Nearly one-third of single-family homes on the market during the second quarter of this year were newly built, according to an analysis by Redfin. Researchers said that is the highest share of any second quarter on record.
A review of Northwest Multiple Listing Service data for July indicates a smaller portion, about 18%, of single-family homes in its inventory are new construction. Factoring in condominiums, the percentage rises slightly, to about 18.2%.
A comparison of the 26 counties in the MLS service area shows wide variation in the share of newly built homes within each area’s active listings.

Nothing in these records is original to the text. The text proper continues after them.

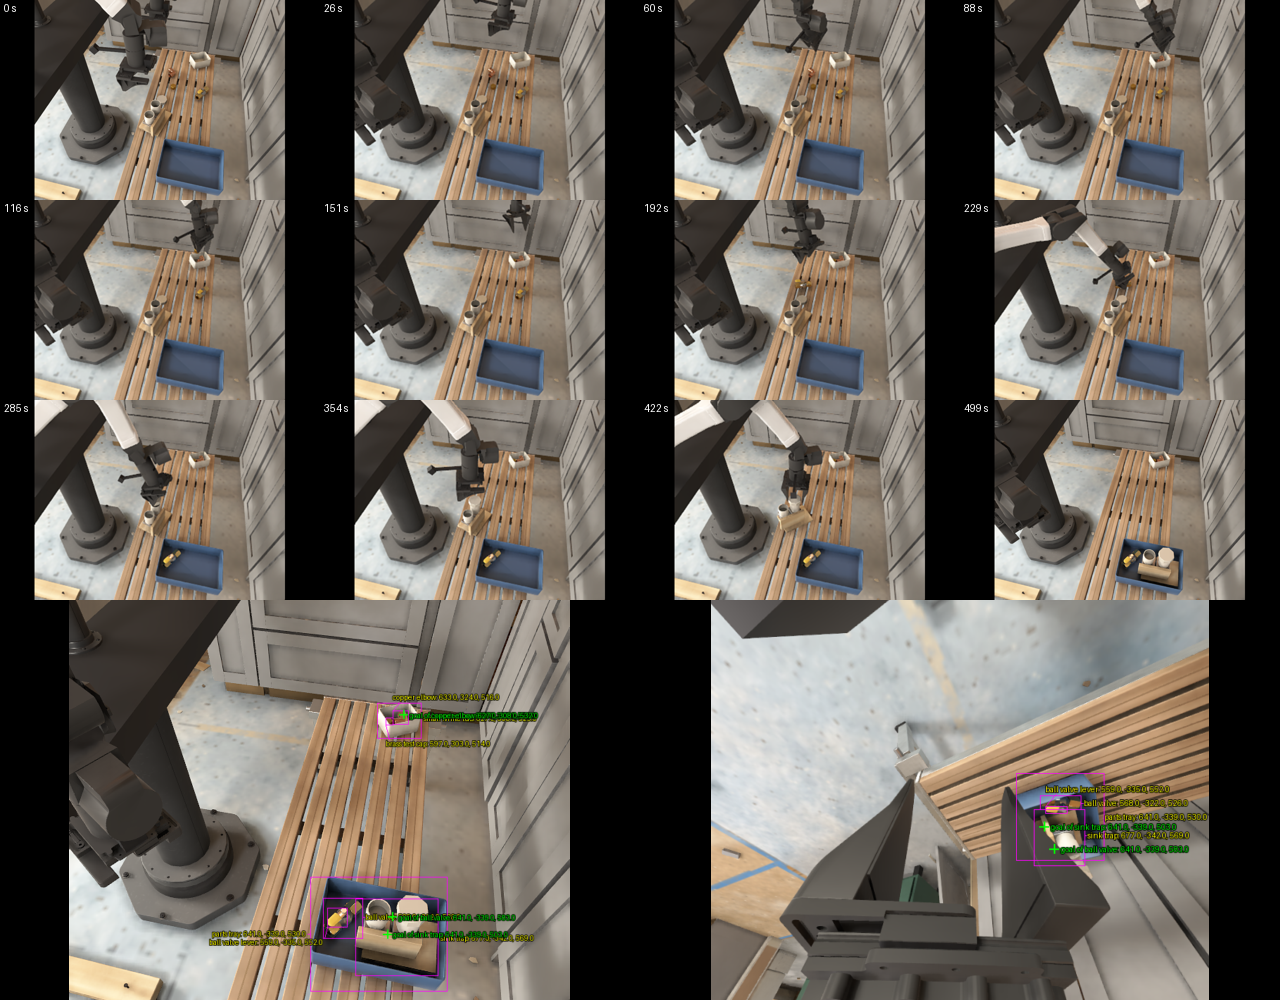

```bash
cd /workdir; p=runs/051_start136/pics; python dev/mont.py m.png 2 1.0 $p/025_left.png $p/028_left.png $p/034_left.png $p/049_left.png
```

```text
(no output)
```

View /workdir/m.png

Kitsap County claims the highest percent, at nearly 34%. (See chart at end.)
Redfin’s researchers cite three reasons for the near-record share of new homes that make up the country’s housing inventory:
- Homebuilding boom fueled by the pandemic. Building permits for single-family homes soared in 2021 and early 2022 as “builders rushed to capitalize on the pandemic homebuying frenzy, driven by record-low mortgage rates and remote work.”
- Sparse supply of existing homes on the market. Even though builders are not constructing as many new single-family homes as they were during the height of the pandemic, very few homeowners are listing their homes so new homes still make up a large share of available inventory. Year-over-year inventory declined 15% to an all-time low in June, while mortgage rates approached a two-decade high. Homeowners are reluctant to surrender their low rates. “Builders don’t experience that same lock-in effect,” Redfin noted.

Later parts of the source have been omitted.